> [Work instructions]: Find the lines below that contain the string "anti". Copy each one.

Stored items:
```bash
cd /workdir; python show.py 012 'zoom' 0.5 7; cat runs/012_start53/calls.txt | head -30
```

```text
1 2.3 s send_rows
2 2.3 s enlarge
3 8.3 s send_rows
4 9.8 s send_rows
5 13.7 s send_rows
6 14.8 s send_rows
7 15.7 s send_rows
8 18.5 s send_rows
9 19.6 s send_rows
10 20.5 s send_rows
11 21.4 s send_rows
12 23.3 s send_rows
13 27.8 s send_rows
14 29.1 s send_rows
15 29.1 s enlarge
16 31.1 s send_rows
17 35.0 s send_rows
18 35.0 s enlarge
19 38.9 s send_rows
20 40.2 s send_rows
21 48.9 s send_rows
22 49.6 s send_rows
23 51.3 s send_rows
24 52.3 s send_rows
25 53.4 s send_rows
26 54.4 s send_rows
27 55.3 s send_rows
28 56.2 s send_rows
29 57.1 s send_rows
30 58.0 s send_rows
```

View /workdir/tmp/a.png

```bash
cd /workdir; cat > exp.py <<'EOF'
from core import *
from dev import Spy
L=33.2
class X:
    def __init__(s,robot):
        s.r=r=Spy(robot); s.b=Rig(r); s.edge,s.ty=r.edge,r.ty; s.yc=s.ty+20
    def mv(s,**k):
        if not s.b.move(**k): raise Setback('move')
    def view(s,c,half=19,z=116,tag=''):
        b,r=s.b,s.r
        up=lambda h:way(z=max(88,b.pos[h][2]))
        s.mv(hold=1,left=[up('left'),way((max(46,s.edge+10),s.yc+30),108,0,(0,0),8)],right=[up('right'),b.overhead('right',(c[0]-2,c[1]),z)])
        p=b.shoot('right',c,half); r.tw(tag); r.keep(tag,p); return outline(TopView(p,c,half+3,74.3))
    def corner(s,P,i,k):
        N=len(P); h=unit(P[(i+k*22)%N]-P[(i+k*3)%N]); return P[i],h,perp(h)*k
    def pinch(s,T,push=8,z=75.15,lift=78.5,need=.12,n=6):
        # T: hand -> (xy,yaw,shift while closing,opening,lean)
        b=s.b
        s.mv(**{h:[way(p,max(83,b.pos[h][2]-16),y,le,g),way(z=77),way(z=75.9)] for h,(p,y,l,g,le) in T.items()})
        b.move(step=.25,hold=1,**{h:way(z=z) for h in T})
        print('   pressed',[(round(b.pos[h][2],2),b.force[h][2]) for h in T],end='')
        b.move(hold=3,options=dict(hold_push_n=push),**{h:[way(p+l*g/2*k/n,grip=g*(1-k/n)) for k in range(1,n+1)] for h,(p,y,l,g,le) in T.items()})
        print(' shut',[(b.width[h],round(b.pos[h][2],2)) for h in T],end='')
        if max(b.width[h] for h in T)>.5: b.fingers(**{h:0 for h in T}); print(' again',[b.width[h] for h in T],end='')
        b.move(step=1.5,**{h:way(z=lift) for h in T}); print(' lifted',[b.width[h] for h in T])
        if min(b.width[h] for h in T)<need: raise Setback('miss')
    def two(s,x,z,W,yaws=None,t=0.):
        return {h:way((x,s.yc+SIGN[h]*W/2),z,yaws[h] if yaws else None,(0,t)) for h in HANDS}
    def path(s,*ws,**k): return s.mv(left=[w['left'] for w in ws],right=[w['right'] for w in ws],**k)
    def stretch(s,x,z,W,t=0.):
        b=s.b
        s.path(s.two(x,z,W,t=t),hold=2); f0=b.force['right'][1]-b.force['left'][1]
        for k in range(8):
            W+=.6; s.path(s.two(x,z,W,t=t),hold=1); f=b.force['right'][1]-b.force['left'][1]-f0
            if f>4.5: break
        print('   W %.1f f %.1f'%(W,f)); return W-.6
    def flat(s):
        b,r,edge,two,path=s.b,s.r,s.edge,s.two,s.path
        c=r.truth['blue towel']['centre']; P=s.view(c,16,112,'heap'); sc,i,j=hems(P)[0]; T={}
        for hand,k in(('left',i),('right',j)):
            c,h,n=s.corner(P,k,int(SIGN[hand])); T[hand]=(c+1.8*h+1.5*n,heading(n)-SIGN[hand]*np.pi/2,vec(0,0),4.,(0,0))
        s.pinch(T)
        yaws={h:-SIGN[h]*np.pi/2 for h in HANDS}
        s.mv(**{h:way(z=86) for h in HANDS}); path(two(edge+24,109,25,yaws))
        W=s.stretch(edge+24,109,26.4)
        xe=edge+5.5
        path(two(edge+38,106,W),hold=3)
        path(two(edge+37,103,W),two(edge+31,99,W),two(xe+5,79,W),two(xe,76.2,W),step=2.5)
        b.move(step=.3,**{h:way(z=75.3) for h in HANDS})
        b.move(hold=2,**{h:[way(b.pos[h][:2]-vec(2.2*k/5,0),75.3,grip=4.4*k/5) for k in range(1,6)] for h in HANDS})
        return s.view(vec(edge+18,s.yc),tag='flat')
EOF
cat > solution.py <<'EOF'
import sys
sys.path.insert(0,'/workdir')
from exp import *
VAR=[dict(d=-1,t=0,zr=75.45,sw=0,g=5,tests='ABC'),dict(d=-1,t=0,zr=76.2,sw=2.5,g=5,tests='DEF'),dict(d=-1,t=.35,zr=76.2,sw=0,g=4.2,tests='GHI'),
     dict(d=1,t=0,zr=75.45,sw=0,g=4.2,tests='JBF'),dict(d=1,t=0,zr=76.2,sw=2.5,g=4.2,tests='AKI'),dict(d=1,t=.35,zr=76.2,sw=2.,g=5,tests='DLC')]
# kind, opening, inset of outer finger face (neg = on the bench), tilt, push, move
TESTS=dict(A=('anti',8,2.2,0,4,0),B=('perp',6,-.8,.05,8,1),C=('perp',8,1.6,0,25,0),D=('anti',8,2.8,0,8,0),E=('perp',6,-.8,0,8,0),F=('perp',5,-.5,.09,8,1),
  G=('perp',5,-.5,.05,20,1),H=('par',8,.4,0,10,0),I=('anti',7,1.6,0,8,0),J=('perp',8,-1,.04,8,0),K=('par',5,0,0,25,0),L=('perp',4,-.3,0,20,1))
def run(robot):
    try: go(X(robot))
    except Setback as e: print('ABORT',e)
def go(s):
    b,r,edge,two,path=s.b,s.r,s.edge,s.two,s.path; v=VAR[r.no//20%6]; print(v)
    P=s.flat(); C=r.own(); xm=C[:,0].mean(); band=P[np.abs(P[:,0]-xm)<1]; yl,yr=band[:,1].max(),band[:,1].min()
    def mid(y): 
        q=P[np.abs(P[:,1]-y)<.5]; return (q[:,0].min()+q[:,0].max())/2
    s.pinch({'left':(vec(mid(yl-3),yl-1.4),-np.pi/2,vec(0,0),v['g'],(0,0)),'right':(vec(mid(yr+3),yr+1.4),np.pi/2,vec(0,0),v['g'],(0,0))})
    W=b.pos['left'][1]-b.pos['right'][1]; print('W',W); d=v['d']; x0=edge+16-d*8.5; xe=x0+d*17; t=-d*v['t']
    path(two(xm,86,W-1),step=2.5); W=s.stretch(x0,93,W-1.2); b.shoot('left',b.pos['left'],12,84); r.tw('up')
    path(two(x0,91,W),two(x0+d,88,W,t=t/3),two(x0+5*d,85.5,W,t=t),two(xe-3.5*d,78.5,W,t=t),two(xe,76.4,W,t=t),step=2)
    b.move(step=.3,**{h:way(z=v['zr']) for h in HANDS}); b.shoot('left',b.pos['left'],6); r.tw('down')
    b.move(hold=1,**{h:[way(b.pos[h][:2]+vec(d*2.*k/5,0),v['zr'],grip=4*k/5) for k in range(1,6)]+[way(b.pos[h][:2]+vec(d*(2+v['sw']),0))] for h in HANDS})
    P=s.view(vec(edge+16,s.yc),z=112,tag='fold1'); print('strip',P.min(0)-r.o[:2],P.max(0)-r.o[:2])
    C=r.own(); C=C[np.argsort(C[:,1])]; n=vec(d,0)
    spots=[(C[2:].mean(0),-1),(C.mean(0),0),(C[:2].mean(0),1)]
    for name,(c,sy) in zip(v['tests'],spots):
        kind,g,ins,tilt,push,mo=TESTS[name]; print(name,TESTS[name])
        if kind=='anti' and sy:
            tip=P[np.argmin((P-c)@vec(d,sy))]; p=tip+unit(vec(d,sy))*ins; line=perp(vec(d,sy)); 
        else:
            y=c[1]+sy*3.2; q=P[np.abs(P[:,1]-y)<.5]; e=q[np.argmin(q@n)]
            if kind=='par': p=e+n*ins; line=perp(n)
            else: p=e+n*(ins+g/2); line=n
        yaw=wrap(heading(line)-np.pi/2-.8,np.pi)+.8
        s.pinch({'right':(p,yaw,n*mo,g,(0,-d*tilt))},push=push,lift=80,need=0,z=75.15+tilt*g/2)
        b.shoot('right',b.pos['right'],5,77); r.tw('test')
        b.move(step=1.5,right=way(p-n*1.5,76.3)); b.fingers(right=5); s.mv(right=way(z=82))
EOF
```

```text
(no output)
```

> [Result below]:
TESTS=dict(A=('anti',8,2.2,0,4,0),B=('perp',6,-.8,.05,8,1),C=('perp',8,1.6,0,25,0),D=('anti',8,2.8,0,8,0),E=('perp',6,-.8,0,8,0),F=('perp',5,-.5,.09,8,1),
  G=('perp',5,-.5,.05,20,1),H=('par',8,.4,0,10,0),I=('anti',7,1.6,0,8,0),J=('perp',8,-1,.04,8,0),K=('par',5,0,0,25,0),L=('perp',4,-.3,0,20,1))
        if kind=='anti' and sy:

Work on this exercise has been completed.